Mais cette transparence ne fonctionne que si l’annonce officielle des résultats comprend les chiffres des centres de dépouillement individuels – et cela est devenu un problème dans l’élection gabonaise actuelle.
Retard dans l’annonce des résultats
Enfin un élément qui n’est pas nécessairement un signe de truquage, mais qui est souvent supposé l’être.
Les commissions électorales, en particulier en Afrique, peuvent sembler prendre un temps anormalement long pour publier les résultats officiels.
Cela n’est pas aidé par les réseaux d’observateurs locaux et les partis politiques qui, en comptabilisant les résultats envoyés par leurs agents sur des téléphones portables, ont une bonne idée du résultat bien avant que le processus officiel, plus lourd, ne soit terminé.
Mais le processus officiel prend du temps, surtout dans les pays où les communications sont mauvaises, et l’introduction de systèmes modernes de transmission électronique n’a pas forcément aidé.

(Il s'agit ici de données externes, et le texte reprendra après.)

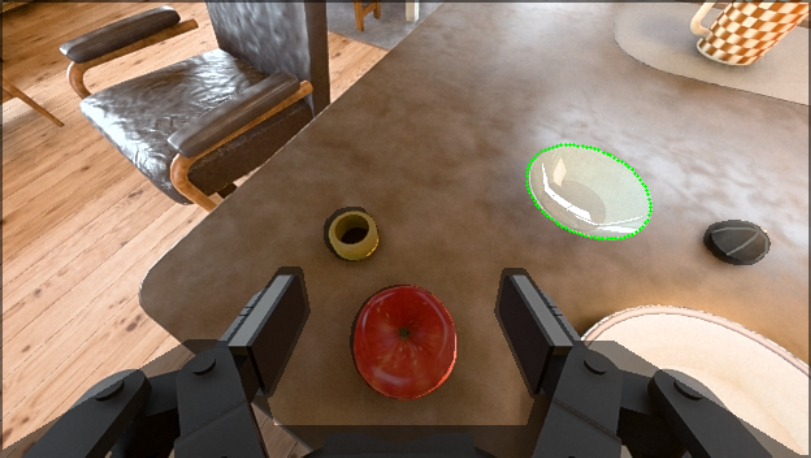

Lorsque ces systèmes se sont avérés trop exigeants pour le contexte, comme au Malawi l’année dernière, ils peuvent en fait augmenter les retards car le personnel se bat pour faire fonctionner la technologie.
Dans ce cas particulier, les résultats ont finalement dû être transmis à l’ancienne : placés dans des enveloppes et conduits jusqu’à la capitale sous escorte policière.
Entre-temps, les allégations de truquage ont fusé.
Le retard est certainement dangereux, alimentant les rumeurs de résultats « massés » avant leur publication et augmentant les tensions, mais ce n’est pas une preuve irréfutable de truquage.